The much awaited High Court native title decision in the State of WA v Alexander Brown & Ors (Brown Decision) was handed down on 12 March 2014.1 The High Court unanimously held that 2 mineral leases granted in 1966 and 1974 under the Mount Goldsworthy State Agreement did not extinguish the native title rights and interests held by the Ngarla People in the land the subject of those mineral leases, even where there had been a town and open pit on the land. The Court said that when the exercise of native title rights and interests prevent a leaseholder from exercising a specific right the exercise of that right will prevail, but only until the leaseholder ceases to exercise that right (including by rehabilitating a pit or vacating a town).
The majority of leaseholders under similar State Agreements will be affected by this decision, as well as any tenement holders with similar leases granted before the Racial Discrimination Act 1975 (Cth) and theNative Title Act 1993 (Cth).

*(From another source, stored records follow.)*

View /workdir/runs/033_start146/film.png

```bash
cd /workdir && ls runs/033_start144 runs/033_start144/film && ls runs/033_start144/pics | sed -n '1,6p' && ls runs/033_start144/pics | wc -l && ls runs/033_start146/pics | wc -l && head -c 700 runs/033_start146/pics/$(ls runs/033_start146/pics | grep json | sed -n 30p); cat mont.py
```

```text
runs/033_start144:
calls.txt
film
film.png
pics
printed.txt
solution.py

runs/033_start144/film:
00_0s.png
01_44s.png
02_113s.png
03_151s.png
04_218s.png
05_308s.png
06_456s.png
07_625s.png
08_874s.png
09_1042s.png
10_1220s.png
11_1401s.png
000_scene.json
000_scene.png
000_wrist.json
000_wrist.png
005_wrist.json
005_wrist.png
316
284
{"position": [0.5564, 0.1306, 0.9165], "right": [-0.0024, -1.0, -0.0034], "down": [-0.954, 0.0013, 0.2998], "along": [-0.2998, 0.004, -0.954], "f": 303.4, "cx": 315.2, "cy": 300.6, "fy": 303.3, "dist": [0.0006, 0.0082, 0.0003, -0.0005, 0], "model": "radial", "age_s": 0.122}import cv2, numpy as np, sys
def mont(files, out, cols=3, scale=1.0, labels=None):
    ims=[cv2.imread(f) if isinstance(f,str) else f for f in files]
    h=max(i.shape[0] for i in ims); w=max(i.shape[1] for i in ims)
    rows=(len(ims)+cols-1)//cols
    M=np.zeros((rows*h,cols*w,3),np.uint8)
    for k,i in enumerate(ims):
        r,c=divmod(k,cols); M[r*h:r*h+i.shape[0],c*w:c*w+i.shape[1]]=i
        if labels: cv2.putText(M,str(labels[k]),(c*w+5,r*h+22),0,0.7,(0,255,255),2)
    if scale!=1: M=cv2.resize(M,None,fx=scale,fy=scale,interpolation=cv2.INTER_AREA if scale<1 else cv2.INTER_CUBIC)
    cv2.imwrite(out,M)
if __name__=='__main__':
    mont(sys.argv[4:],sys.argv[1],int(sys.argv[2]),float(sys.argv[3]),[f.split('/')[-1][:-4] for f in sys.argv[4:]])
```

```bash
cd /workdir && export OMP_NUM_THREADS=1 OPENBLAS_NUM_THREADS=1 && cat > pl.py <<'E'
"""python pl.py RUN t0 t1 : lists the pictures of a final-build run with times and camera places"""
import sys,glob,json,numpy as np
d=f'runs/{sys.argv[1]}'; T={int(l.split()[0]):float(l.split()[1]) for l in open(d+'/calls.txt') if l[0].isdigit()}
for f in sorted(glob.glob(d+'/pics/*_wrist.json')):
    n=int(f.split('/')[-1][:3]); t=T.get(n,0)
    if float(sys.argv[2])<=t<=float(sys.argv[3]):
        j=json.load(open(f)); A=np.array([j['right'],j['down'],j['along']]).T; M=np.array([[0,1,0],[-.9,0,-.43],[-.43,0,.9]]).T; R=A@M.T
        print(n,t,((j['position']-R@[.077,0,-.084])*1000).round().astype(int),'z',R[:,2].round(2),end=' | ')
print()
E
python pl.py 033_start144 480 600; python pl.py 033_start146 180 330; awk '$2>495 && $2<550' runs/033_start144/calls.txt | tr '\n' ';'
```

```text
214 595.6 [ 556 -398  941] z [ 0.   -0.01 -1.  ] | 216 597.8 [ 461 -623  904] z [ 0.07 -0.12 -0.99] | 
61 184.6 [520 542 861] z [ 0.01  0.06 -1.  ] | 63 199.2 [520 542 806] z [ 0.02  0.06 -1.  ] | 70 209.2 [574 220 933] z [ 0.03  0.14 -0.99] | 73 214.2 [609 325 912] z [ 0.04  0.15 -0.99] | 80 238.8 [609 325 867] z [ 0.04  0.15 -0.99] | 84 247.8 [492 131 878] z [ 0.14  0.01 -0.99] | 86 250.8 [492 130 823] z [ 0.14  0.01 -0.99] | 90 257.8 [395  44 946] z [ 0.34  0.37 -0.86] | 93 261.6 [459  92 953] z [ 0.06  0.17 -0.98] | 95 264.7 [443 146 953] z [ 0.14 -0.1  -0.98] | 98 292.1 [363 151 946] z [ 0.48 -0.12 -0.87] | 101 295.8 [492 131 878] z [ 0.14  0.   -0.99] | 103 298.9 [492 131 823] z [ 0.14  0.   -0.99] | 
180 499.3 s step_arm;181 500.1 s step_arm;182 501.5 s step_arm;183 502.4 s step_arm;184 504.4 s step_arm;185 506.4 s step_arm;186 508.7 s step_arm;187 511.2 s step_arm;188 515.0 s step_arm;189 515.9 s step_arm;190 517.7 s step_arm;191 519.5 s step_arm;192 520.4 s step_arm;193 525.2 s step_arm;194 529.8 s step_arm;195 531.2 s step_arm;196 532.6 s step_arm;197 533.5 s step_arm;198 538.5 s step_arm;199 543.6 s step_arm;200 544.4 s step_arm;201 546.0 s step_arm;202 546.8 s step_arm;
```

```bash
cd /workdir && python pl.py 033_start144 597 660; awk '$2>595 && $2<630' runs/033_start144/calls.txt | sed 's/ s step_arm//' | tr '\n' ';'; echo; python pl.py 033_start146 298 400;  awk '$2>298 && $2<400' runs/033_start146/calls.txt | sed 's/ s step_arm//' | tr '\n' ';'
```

The decision is broad enough to also impact the holders of any interest which does not grant the right to exclude ‘any and everyone from access to the land, for any reason or no reason’2 .
The High Court found that the mineral leases are not inconsistent with the coexistence of native title rights and interests over the land due to the fact that:
- the mineral leases were granted subject to the joint venturers allowing the State and third parties access over the land provided that the access did not unduly prejudice or interfere with joint venture operations;
- the Ngarla People held non-exclusive native title rights and interests to access and camp on the land, to take flora, fauna, fish, water and other traditional resources (excluding minerals) from the land, to engage in ritual and ceremony on the land, and to care for, maintain and protect from physical harm particular sites and areas of significance to the native title holders;
- the grant of rights to use land for particular purposes, if not accompanied by the grant of a right to exclude any and everyone from the land, is not necessarily inconsistent with, and does not necessarily extinguish native title rights (as determined in Wik 3 and Ward 4 ); and
- the mineral leases did not provide that the joint venturers must use the whole of the land for mining or associated works in such a way which would prevent any use of the land by native title holders. Therefore the High Court found that the native title rights and interests were not extinguished or suspended and remained unaffected.
The Brown Decision results in practical uncertainty in the mining industry (particularly for those with State Agreement tenure granted prior to the Racial Discrimination Act 1975 (Cth) and the Native Title Act 1993(Cth)) as miners and native title holders will now be required to determine how they will regulate their co-existing rights over the same land.